If $u : [0,T] \times [a, \infty) \to \Bbb R$ is the solution of

$$\partial_t u - \Delta u = 0 \\ u(0,x) = f(x) \quad \forall x \in [a, \infty) \\ u(t,a) = g(t) \quad \forall t \in [0,T] ,$$

then a weak maximum principle and an associated uniqueness theorem may still be given, provided that one adds some growth condition on $u(t, \cdot)$. Namely, we require that there exist $M, c > 0$ such that $|u(t,x)| \le M \Bbb e ^{c x^2} \ \forall t,x$.
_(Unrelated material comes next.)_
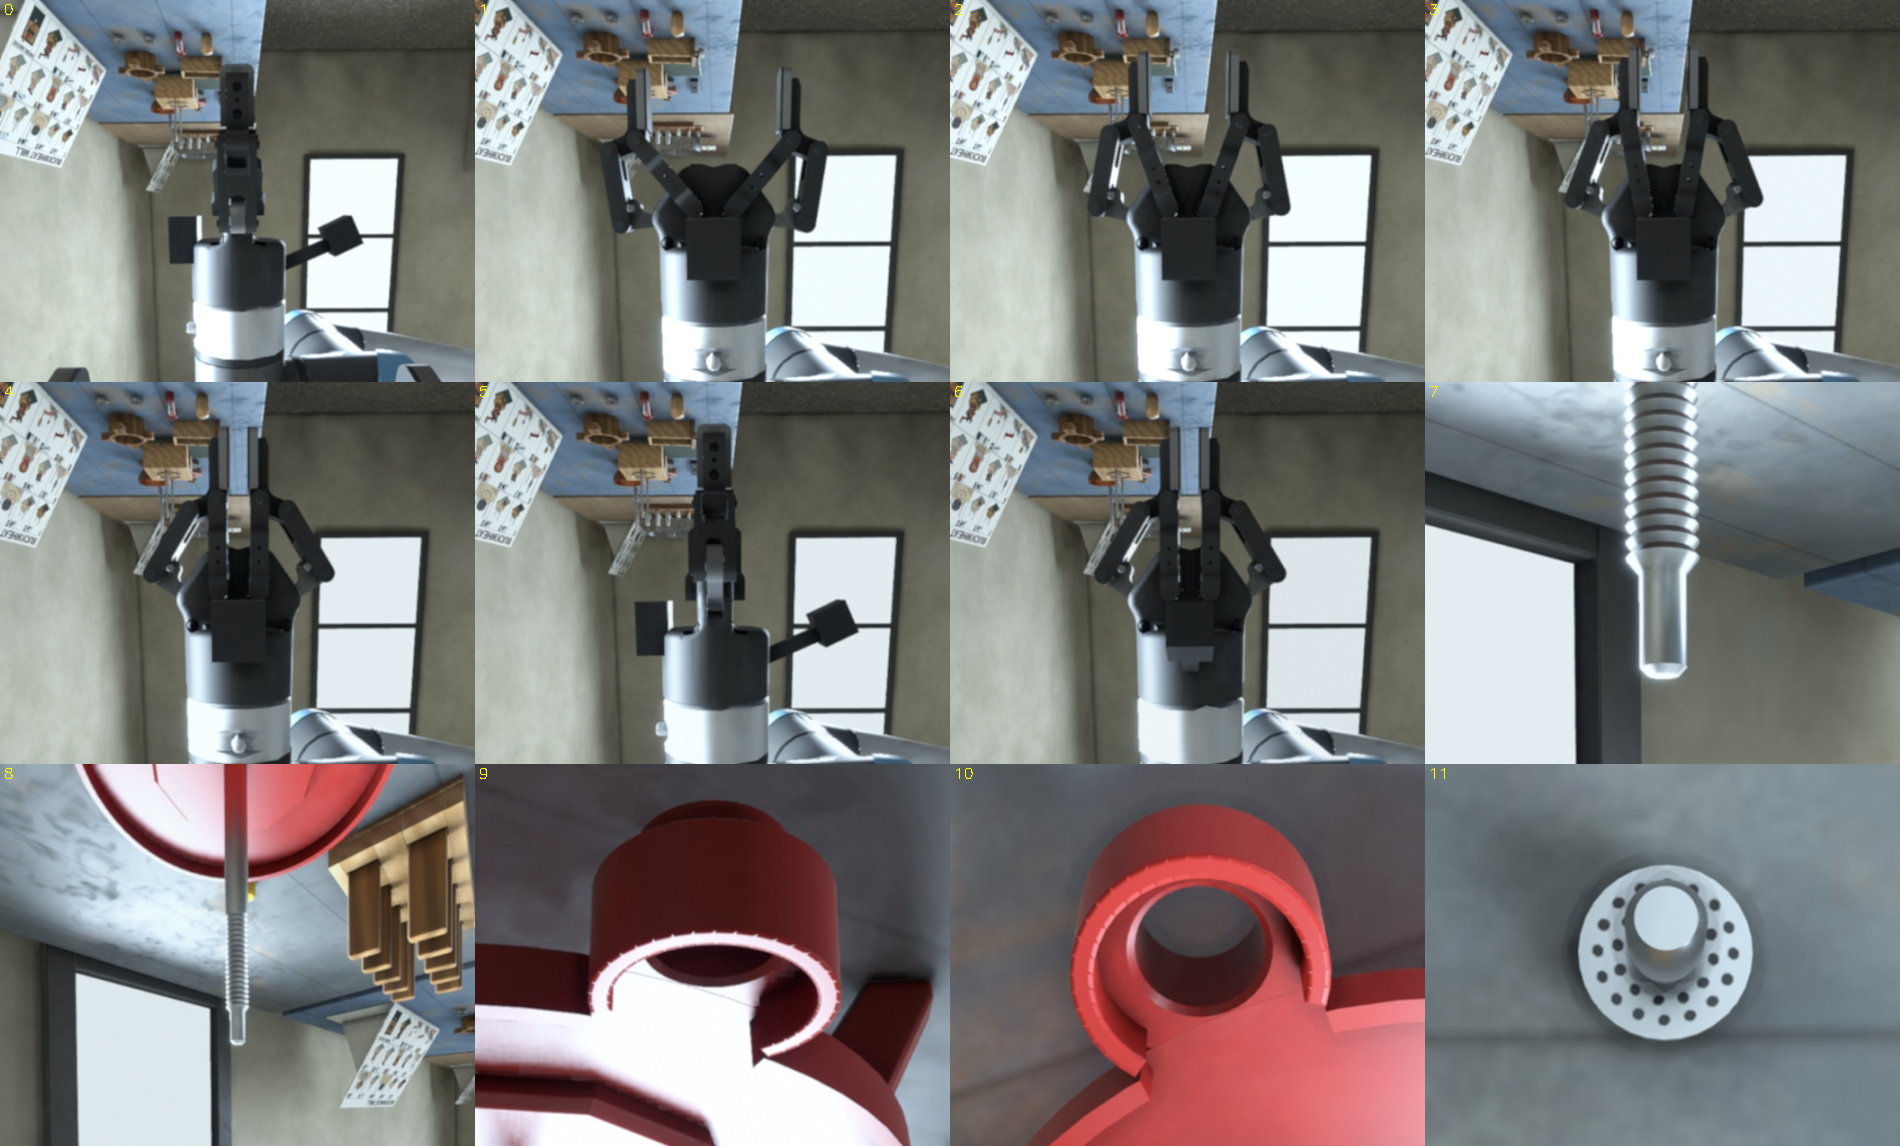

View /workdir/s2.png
Let $D$ be the "partial boundary" $\big( \{0\} \times [a, \infty) \big) \cup \big( [0,T] \times \{a\} \big)$. The weak maximum principle in this case is: if $\partial_t u - \Delta u \le 0$ with $u(0,x) = f(x) \ \forall x \in [a, \infty)$ and $u(t,a) = g(t) \ \forall t \in [0,T]$, and $u(t,x) \le M \Bbb e ^{c x^2} \ \forall t,x$, then

$$\sup \limits _{(t,x) \in [0,T] \times [a, \infty)} u = \sup \limits _{(t,x) \in D} u = \max (\sup f, \sup g) .$$

Armed with this maximum principle, assume $v$ and $w$ to satisfy the equation given above, with those boundary conditions and the growth conditions $v(t,x) \le M \Bbb e ^{c x^2}$ and $w(t,x) \le N \Bbb e ^{d x^2}$. Then $v - w$ satisfies the problem

$$\partial_t u - \Delta u = 0 \\ u(0,x) = 0 \quad \forall x \in [a, \infty) \\ u(t,a) = 0 \quad \forall t \in [0,T]$$

and

$$(v-w) (t,x) \le |(v-w) (t,x)| \le |v(t,x)| + |w(t,x)| \le M \Bbb e ^{c x^2} + N \Bbb e ^{d x^2} \le \max (M,N) \ \Bbb e ^{\max (c,d) x^2} .$$

This means that $v-w$ satisfies the same type of growth condition as required by the maximum principle, so you may apply the maximum principle to $v-w$ to obtain that

$$\sup \limits _{(t,x) \in [0,T] \times [a, \infty)} (v-w) = \sup \limits _{(t,x) \in D} (v-w) = \max (\sup 0, \sup 0) = 0 ,$$

so $v-w \le 0$.

Do the same thing for $w-v$ to obtain that $w-v \le 0$. Therefore, $v=w$, so the solution is unique.

This is adapted from theorems 5 and 12 found in Xinwei Yu's lecture notes at the University of Alberta (in them, Yu works with $\Bbb R$ instead of $[a, \infty)$, but with a bit of dilligence and intelligence they may be adapted into what I have written above).